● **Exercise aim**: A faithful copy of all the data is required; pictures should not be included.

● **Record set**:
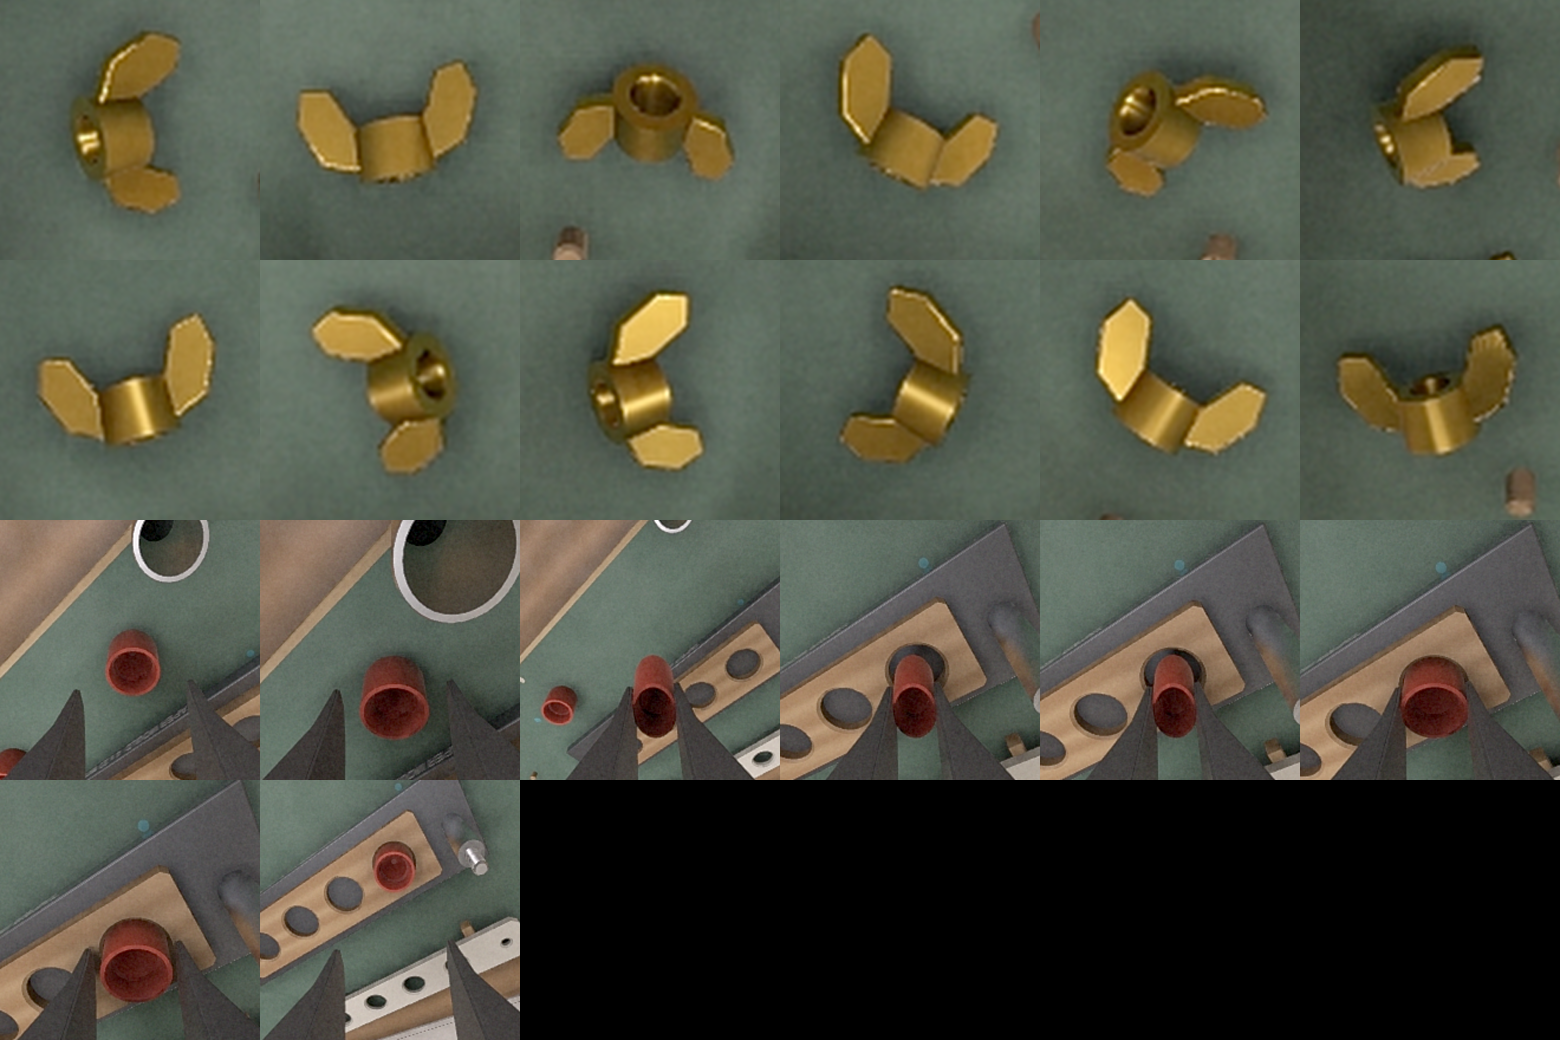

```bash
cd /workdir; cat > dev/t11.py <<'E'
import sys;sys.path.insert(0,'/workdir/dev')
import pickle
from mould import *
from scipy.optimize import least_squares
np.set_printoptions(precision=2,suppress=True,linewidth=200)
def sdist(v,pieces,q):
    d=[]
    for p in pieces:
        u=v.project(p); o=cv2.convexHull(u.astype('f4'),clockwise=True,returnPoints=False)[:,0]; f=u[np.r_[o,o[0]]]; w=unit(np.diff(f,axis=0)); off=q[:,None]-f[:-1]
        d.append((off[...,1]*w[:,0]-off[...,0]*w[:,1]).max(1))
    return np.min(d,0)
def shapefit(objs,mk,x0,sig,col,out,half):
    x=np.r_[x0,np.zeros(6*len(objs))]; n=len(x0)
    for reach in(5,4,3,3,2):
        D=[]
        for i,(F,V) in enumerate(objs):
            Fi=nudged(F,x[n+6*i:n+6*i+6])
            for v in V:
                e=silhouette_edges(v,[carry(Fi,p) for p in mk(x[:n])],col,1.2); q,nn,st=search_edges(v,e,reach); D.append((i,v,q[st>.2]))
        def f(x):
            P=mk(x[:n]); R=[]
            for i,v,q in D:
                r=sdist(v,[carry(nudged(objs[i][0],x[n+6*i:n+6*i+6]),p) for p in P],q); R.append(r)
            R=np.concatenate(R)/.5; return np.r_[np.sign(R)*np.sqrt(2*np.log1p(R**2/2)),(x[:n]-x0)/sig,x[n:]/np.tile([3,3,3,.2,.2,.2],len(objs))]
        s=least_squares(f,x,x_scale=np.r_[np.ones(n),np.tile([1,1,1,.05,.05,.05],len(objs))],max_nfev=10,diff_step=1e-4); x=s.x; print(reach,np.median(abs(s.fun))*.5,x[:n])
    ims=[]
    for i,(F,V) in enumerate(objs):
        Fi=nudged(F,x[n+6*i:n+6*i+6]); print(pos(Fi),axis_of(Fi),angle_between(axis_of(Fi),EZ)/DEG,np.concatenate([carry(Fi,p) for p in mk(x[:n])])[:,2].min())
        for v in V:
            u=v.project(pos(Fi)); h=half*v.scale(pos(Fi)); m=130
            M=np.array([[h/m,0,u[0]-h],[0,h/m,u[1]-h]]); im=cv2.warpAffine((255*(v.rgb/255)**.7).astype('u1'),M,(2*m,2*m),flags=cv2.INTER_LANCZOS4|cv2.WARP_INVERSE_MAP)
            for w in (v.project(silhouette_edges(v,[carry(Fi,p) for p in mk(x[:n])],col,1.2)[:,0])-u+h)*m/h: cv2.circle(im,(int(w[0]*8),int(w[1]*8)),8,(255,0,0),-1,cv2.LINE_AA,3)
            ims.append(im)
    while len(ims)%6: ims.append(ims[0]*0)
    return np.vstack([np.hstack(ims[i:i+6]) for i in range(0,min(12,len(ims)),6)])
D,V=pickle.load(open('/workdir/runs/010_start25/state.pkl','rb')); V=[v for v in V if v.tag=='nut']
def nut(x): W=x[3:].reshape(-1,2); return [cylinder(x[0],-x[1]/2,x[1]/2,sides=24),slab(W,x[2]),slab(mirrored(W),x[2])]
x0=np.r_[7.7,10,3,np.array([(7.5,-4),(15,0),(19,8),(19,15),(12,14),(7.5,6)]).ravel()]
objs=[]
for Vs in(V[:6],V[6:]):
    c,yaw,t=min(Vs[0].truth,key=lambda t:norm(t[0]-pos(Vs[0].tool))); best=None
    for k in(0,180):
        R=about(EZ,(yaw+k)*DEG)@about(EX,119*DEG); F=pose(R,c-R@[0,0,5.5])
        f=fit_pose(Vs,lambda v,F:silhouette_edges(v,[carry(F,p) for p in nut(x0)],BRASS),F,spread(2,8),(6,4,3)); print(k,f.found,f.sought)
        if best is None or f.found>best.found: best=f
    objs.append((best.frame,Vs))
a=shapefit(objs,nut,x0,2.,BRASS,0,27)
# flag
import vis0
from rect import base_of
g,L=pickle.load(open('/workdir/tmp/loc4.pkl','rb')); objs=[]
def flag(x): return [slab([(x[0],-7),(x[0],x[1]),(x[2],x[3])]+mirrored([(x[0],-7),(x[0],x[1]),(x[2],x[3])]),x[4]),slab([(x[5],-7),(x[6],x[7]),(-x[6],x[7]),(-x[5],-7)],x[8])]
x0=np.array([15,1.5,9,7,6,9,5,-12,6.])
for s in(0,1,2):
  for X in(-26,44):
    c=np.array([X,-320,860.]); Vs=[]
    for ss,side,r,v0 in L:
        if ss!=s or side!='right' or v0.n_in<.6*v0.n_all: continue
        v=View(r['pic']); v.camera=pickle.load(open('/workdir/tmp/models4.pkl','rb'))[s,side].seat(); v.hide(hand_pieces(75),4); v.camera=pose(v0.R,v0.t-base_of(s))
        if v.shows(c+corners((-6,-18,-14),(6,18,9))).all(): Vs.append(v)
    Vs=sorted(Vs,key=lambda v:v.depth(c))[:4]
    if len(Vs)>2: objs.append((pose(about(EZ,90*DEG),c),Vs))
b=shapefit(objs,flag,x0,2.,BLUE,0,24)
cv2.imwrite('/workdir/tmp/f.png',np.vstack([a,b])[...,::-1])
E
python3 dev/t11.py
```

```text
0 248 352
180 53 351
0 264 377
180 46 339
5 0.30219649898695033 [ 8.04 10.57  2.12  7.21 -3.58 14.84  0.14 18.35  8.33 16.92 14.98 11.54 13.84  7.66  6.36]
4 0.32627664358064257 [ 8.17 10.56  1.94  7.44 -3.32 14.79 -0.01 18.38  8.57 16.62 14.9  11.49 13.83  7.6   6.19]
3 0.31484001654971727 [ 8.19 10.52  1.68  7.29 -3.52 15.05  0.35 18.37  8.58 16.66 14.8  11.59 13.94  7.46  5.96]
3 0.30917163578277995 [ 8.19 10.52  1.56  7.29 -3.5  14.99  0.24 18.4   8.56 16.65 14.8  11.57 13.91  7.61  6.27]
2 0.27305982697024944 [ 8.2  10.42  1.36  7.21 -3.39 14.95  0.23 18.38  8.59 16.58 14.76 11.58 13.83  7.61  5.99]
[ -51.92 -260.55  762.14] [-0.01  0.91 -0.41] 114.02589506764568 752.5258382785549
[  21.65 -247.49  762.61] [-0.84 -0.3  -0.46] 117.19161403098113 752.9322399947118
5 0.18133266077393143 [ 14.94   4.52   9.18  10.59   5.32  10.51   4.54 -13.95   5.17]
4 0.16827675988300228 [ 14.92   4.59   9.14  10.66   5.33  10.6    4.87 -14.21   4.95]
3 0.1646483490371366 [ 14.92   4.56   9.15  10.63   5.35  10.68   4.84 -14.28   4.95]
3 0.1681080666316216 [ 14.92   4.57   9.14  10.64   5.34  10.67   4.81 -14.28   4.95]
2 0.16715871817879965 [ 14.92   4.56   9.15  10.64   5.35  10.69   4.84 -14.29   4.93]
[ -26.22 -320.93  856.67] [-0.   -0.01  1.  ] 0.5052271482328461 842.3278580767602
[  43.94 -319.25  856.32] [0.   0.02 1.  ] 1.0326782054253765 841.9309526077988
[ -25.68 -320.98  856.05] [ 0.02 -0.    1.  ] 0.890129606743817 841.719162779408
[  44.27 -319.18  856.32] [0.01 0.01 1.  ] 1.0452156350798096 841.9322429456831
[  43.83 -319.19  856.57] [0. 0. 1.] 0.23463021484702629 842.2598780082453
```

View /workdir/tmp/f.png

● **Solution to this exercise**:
```bash
cd /workdir; cat > dev/t11.py <<'E'
import sys;sys.path.insert(0,'/workdir/dev')
import pickle
from mould import *
from scipy.optimize import least_squares
np.set_printoptions(precision=2,suppress=True,linewidth=200)
def sdist(v,pieces,q):
    d=[]
    for p in pieces:
        u=v.project(p); o=cv2.convexHull(u.astype('f4'),clockwise=True,returnPoints=False)[:,0]; f=u[np.r_[o,o[0]]]; w=unit(np.diff(f,axis=0)); off=q[:,None]-f[:-1]
        d.append((off[...,1]*w[:,0]-off[...,0]*w[:,1]).max(1))
    return np.min(d,0)
def shapefit(objs,mk,x0,sig,col,out,half):
    x=np.r_[x0,np.zeros(6*len(objs))]; n=len(x0)
    for reach in(5,4,3,3,2):
        D=[]
        for i,(F,V) in enumerate(objs):
            Fi=nudged(F,x[n+6*i:n+6*i+6])
            for v in V:
                e=silhouette_edges(v,[carry(Fi,p) for p in mk(x[:n])],col,1.2); q,nn,st=search_edges(v,e,reach); D.append((i,v,q[st>.2]))
        def f(x):
            P=mk(x[:n]); R=[]
            for i,v,q in D:
                r=sdist(v,[carry(nudged(objs[i][0],x[n+6*i:n+6*i+6]),p) for p in P],q); R.append(r)
            R=np.concatenate(R)/.5; return np.r_[np.sign(R)*np.sqrt(2*np.log1p(R**2/2)),(x[:n]-x0)/sig,x[n:]/np.tile([3,3,3,.2,.2,.2],len(objs))]
        s=least_squares(f,x,x_scale=np.r_[np.ones(n),np.tile([1,1,1,.05,.05,.05],len(objs))],max_nfev=10,diff_step=1e-4); x=s.x; print(reach,np.median(abs(s.fun))*.5,x[:n])
    ims=[]
    for i,(F,V) in enumerate(objs):
        Fi=nudged(F,x[n+6*i:n+6*i+6]); print(pos(Fi),axis_of(Fi),angle_between(axis_of(Fi),EZ)/DEG,np.concatenate([carry(Fi,p) for p in mk(x[:n])])[:,2].min())
        for v in V:
            u=v.project(pos(Fi)); h=half*v.scale(pos(Fi)); m=130
            M=np.array([[h/m,0,u[0]-h],[0,h/m,u[1]-h]]); im=cv2.warpAffine((255*(v.rgb/255)**.7).astype('u1'),M,(2*m,2*m),flags=cv2.INTER_LANCZOS4|cv2.WARP_INVERSE_MAP)
            for w in (v.project(silhouette_edges(v,[carry(Fi,p) for p in mk(x[:n])],col,1.2)[:,0])-u+h)*m/h: cv2.circle(im,(int(w[0]*8),int(w[1]*8)),8,(255,0,0),-1,cv2.LINE_AA,3)
            ims.append(im)
    while len(ims)%6: ims.append(ims[0]*0)
    return np.vstack([np.hstack(ims[i:i+6]) for i in range(0,min(12,len(ims)),6)])
D,V=pickle.load(open('/workdir/runs/010_start25/state.pkl','rb')); V=[v for v in V if v.tag=='nut']
def nut(x): W=x[3:].reshape(-1,2); return [cylinder(x[0],-x[1]/2,x[1]/2,sides=24),slab(W,x[2]),slab(mirrored(W),x[2])]
x0=np.r_[7.7,10,3,np.array([(7.5,-4),(15,0),(19,8),(19,15),(12,14),(7.5,6)]).ravel()]
objs=[]
for Vs in(V[:6],V[6:]):
    c,yaw,t=min(Vs[0].truth,key=lambda t:norm(t[0]-pos(Vs[0].tool))); best=None
    for k in(0,180):
        R=about(EZ,(yaw+k)*DEG)@about(EX,119*DEG); F=pose(R,c-R@[0,0,5.5])
        f=fit_pose(Vs,lambda v,F:silhouette_edges(v,[carry(F,p) for p in nut(x0)],BRASS),F,spread(2,8),(6,4,3)); print(k,f.found,f.sought)
        if best is None or f.found>best.found: best=f
    objs.append((best.frame,Vs))
a=shapefit(objs,nut,x0,2.,BRASS,0,27)
# flag
import vis0
from rect import base_of
g,L=pickle.load(open('/workdir/tmp/loc4.pkl','rb')); objs=[]
def flag(x): return [slab([(x[0],-7),(x[0],x[1]),(x[2],x[3])]+mirrored([(x[0],-7),(x[0],x[1]),(x[2],x[3])]),x[4]),slab([(x[5],-7),(x[6],x[7]),(-x[6],x[7]),(-x[5],-7)],x[8])]
x0=np.array([15,1.5,9,7,6,9,5,-12,6.])
for s in(0,1,2):
  for X in(-26,44):
    c=np.array([X,-320,860.]); Vs=[]
    for ss,side,r,v0 in L:
        if ss!=s or side!='right' or v0.n_in<.6*v0.n_all: continue
        v=View(r['pic']); v.camera=pickle.load(open('/workdir/tmp/models4.pkl','rb'))[s,side].seat(); v.hide(hand_pieces(75),4); v.camera=pose(v0.R,v0.t-base_of(s))
        if v.shows(c+corners((-6,-18,-14),(6,18,9))).all(): Vs.append(v)
    Vs=sorted(Vs,key=lambda v:v.depth(c))[:4]
    if len(Vs)>2: objs.append((pose(about(EZ,90*DEG),c),Vs))
b=shapefit(objs,flag,x0,2.,BLUE,0,24)
cv2.imwrite('/workdir/tmp/f.png',np.vstack([a,b])[...,::-1])
E
python3 dev/t11.py
```

```text
0 248 352
180 53 351
0 264 377
180 46 339
5 0.30219649898695033 [ 8.04 10.57  2.12  7.21 -3.58 14.84  0.14 18.35  8.33 16.92 14.98 11.54 13.84  7.66  6.36]
4 0.32627664358064257 [ 8.17 10.56  1.94  7.44 -3.32 14.79 -0.01 18.38  8.57 16.62 14.9  11.49 13.83  7.6   6.19]
3 0.31484001654971727 [ 8.19 10.52  1.68  7.29 -3.52 15.05  0.35 18.37  8.58 16.66 14.8  11.59 13.94  7.46  5.96]
3 0.30917163578277995 [ 8.19 10.52  1.56  7.29 -3.5  14.99  0.24 18.4   8.56 16.65 14.8  11.57 13.91  7.61  6.27]
2 0.27305982697024944 [ 8.2  10.42  1.36  7.21 -3.39 14.95  0.23 18.38  8.59 16.58 14.76 11.58 13.83  7.61  5.99]
[ -51.92 -260.55  762.14] [-0.01  0.91 -0.41] 114.02589506764568 752.5258382785549
[  21.65 -247.49  762.61] [-0.84 -0.3  -0.46] 117.19161403098113 752.9322399947118
5 0.18133266077393143 [ 14.94   4.52   9.18  10.59   5.32  10.51   4.54 -13.95   5.17]
4 0.16827675988300228 [ 14.92   4.59   9.14  10.66   5.33  10.6    4.87 -14.21   4.95]
3 0.1646483490371366 [ 14.92   4.56   9.15  10.63   5.35  10.68   4.84 -14.28   4.95]
3 0.1681080666316216 [ 14.92   4.57   9.14  10.64   5.34  10.67   4.81 -14.28   4.95]
2 0.16715871817879965 [ 14.92   4.56   9.15  10.64   5.35  10.69   4.84 -14.29   4.93]
[ -26.22 -320.93  856.67] [-0.   -0.01  1.  ] 0.5052271482328461 842.3278580767602
[  43.94 -319.25  856.32] [0.   0.02 1.  ] 1.0326782054253765 841.9309526077988
[ -25.68 -320.98  856.05] [ 0.02 -0.    1.  ] 0.890129606743817 841.719162779408
[  44.27 -319.18  856.32] [0.01 0.01 1.  ] 1.0452156350798096 841.9322429456831
[  43.83 -319.19  856.57] [0. 0. 1.] 0.23463021484702629 842.2598780082453
```

View /workdir/tmp/f.png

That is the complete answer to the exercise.